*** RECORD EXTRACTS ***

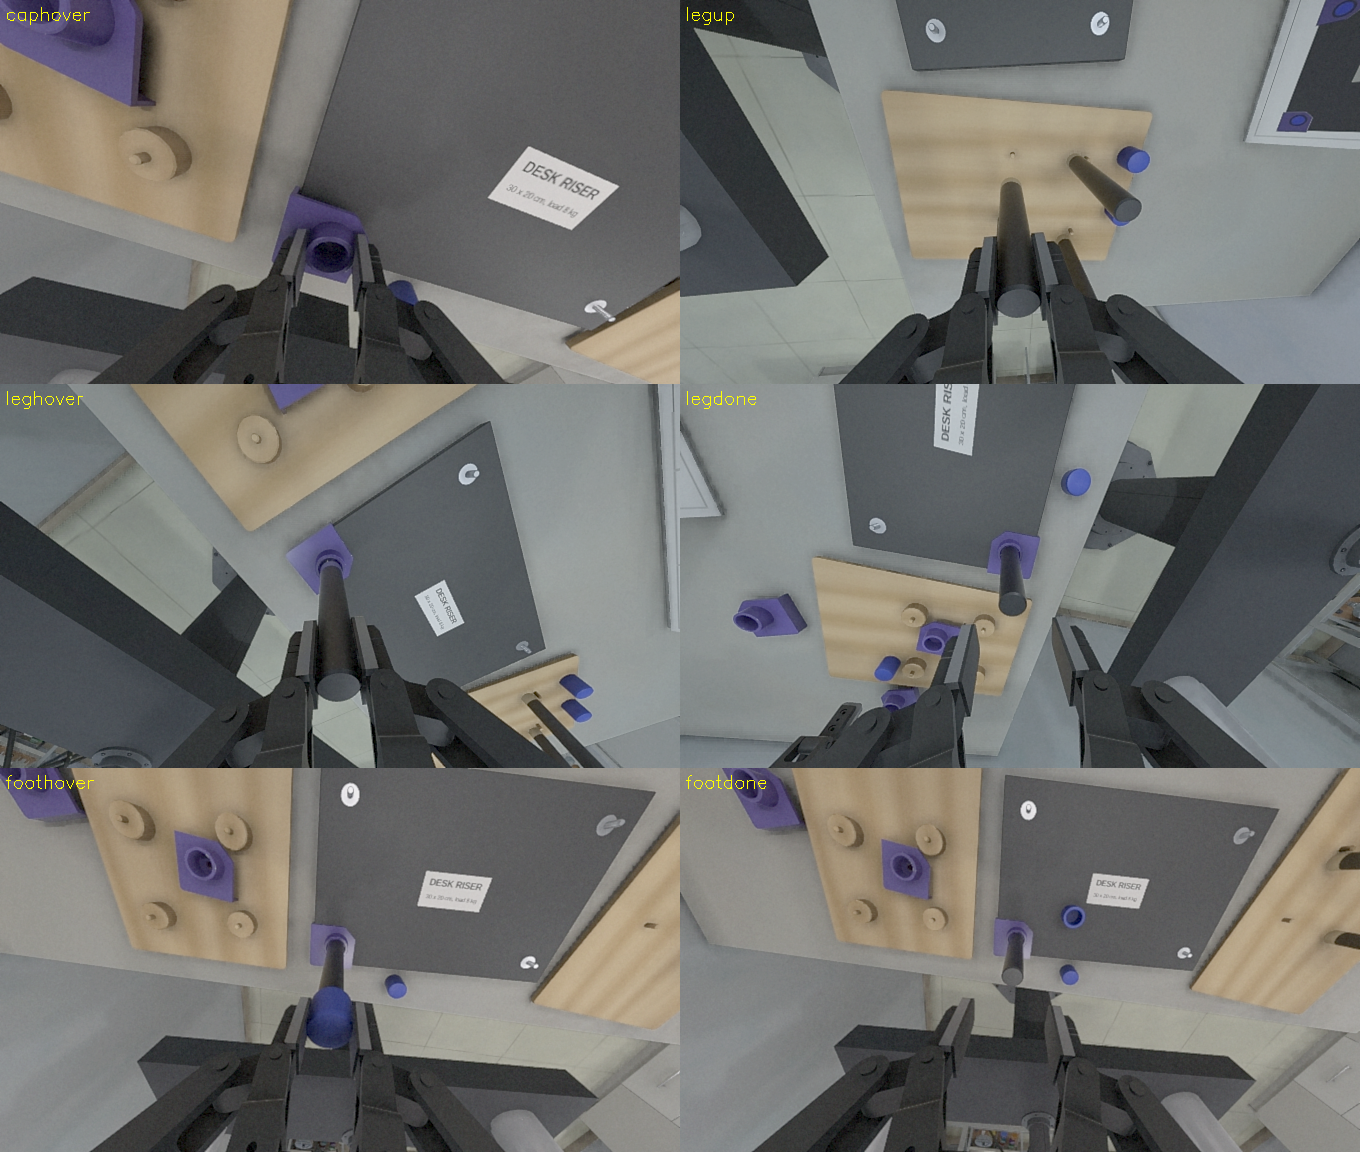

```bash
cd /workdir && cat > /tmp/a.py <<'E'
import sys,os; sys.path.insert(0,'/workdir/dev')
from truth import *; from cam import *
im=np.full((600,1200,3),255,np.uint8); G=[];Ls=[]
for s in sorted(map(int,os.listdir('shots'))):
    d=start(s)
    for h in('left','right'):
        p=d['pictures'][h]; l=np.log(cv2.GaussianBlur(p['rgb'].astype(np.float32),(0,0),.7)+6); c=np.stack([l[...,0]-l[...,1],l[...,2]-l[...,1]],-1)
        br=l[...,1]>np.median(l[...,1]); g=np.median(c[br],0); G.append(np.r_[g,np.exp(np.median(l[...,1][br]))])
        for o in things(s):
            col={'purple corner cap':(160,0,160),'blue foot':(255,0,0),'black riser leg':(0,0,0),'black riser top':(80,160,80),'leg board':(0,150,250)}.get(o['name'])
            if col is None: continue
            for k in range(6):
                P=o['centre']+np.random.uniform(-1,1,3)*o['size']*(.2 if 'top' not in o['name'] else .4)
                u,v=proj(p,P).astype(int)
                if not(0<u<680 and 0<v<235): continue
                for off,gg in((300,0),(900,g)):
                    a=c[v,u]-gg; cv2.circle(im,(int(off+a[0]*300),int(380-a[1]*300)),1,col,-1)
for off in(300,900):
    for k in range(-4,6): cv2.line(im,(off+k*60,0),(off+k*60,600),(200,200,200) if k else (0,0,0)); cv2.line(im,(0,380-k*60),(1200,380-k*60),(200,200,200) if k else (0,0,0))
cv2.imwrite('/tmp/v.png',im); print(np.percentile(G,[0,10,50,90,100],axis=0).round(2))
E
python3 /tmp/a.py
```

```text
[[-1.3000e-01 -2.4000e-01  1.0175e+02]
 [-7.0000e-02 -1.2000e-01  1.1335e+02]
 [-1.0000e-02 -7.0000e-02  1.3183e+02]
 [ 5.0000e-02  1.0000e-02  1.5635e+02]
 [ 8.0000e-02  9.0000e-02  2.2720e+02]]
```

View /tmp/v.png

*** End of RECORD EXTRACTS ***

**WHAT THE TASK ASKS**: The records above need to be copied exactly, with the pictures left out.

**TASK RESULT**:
```bash
cd /workdir && cat > /tmp/a.py <<'E'
import sys,os; sys.path.insert(0,'/workdir/dev')
from truth import *; from cam import *
im=np.full((600,1200,3),255,np.uint8); G=[];Ls=[]
for s in sorted(map(int,os.listdir('shots'))):
    d=start(s)
    for h in('left','right'):
        p=d['pictures'][h]; l=np.log(cv2.GaussianBlur(p['rgb'].astype(np.float32),(0,0),.7)+6); c=np.stack([l[...,0]-l[...,1],l[...,2]-l[...,1]],-1)
        br=l[...,1]>np.median(l[...,1]); g=np.median(c[br],0); G.append(np.r_[g,np.exp(np.median(l[...,1][br]))])
        for o in things(s):
            col={'purple corner cap':(160,0,160),'blue foot':(255,0,0),'black riser leg':(0,0,0),'black riser top':(80,160,80),'leg board':(0,150,250)}.get(o['name'])
            if col is None: continue
            for k in range(6):
                P=o['centre']+np.random.uniform(-1,1,3)*o['size']*(.2 if 'top' not in o['name'] else .4)
                u,v=proj(p,P).astype(int)
                if not(0<u<680 and 0<v<235): continue
                for off,gg in((300,0),(900,g)):
                    a=c[v,u]-gg; cv2.circle(im,(int(off+a[0]*300),int(380-a[1]*300)),1,col,-1)
for off in(300,900):
    for k in range(-4,6): cv2.line(im,(off+k*60,0),(off+k*60,600),(200,200,200) if k else (0,0,0)); cv2.line(im,(0,380-k*60),(1200,380-k*60),(200,200,200) if k else (0,0,0))
cv2.imwrite('/tmp/v.png',im); print(np.percentile(G,[0,10,50,90,100],axis=0).round(2))
E
python3 /tmp/a.py
```

```text
[[-1.3000e-01 -2.4000e-01  1.0175e+02]
 [-7.0000e-02 -1.2000e-01  1.1335e+02]
 [-1.0000e-02 -7.0000e-02  1.3183e+02]
 [ 5.0000e-02  1.0000e-02  1.5635e+02]
 [ 8.0000e-02  9.0000e-02  2.2720e+02]]
```

View /tmp/v.png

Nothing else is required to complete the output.